By Shuki Greer, Esq.

The security camera footage has been watched thousands of times. Breaking in through a skylight in the ceiling, dropping a ladder down, and methodologically getting away with dozens of bags of finished product. The video clearly shows that this was a professional job carried out by serious criminals. The estimated value stolen was over $1M, meaning an estimated tax revenue loss for Oregon of about $230,000. The culprits remain at large, and they may never be found.

This isn’t the only incident either. A quick internet search highlights several other high-profile incidents, with varying degrees of professionalism, danger, and dollars lost. While each of these incidents have differences, they all share something in common. The legal industry is known for having large amounts of cash on hand, surplus product lying around, with varying amounts of security in place. The industry is susceptible to these kind of targeted robberies, a fact which is unlikely to change in the near future.

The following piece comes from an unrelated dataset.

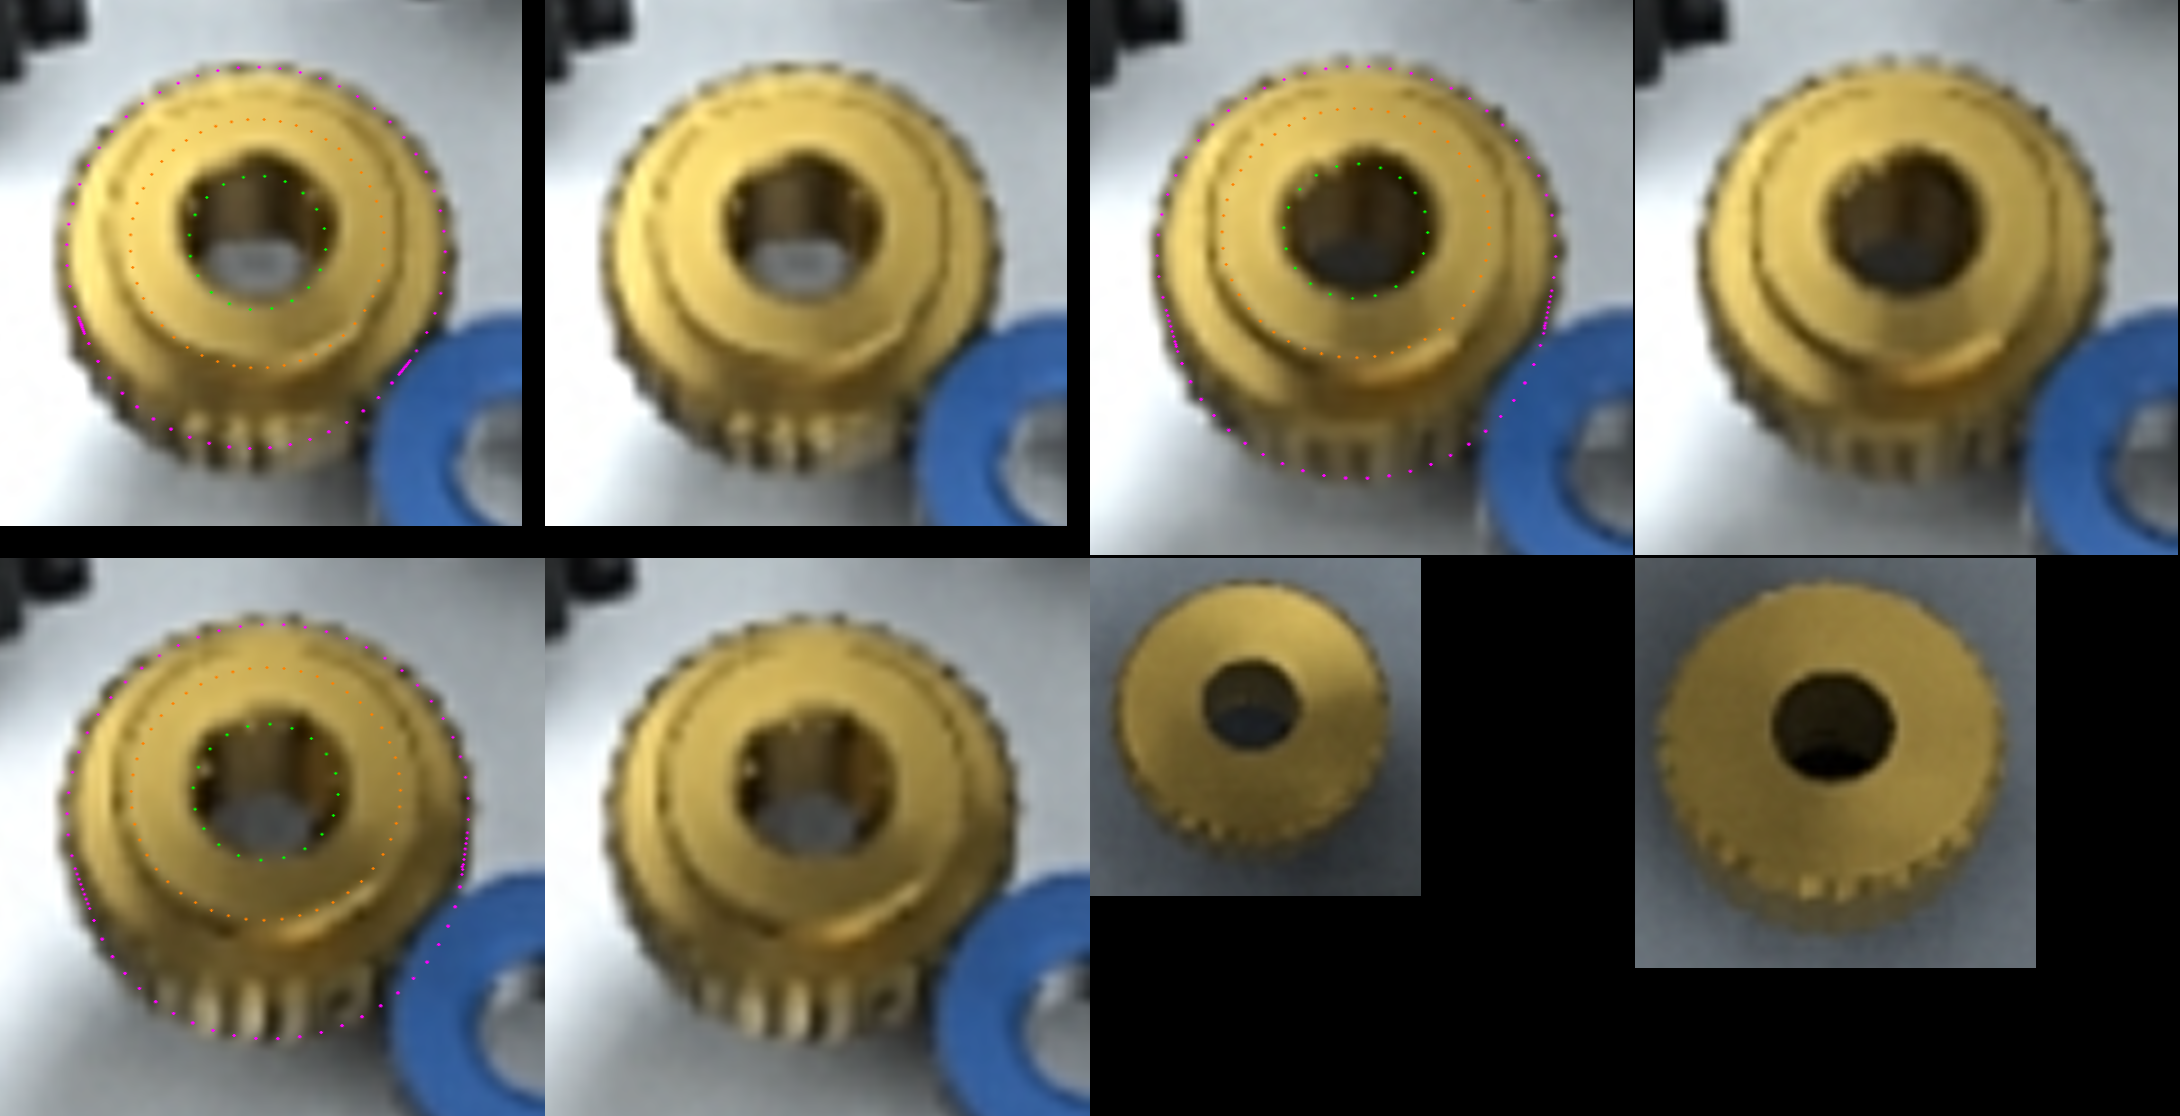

Why is this the case? The answer starts with the fact that cannabis remains illegal at the federal level. The government classifies cannabis as a Schedule 1 drug, meaning it is considered to have no medical benefit and a high potential for abuse. Because that is the case, financial institutions have been hesitant to open accounts and do business with MRBs (Marijuana Related Businesses), because they fear financial penalties, asset forfeiture, as well as civil and criminal repercussions.
Beyond the fact that the government considers MRBs to be illegal drug trafficking operations, several related details make banks hesitant. Bankruptcy courts are (almost) completely closed to MRBs. That means that if a company goes under, the bank has no recourse to get its money back. Section 280E of the tax code means that MRBs pay exorbitantly high taxes, making them significantly less profitable, solvent, and viable as account holders. The industry also still carries a stigma that makes some banks concerned about their other clients, who may close accounts upon learning that the banks have been doing business with MRBs.
It’s not all bad news, however. This issue has been talked about for years, and as the number of states with legal cannabis industries grows, banks have become more willing to get involved. The federal government hasn’t been silent either. The well-known Cole Memo, put out by the Obama administration, essentially stated that as long as businesses were operating legally under state law, they were a low priority for enforcement, as federal resources were better spent elsewhere. Subsequently, the FinCEN (Financial Crimes Enforcement Network, a bureau of the Treasury) announced that banks doing business with MRBs should follow the Cole memo’s guidelines to determine whether their customers were operating legally under state law.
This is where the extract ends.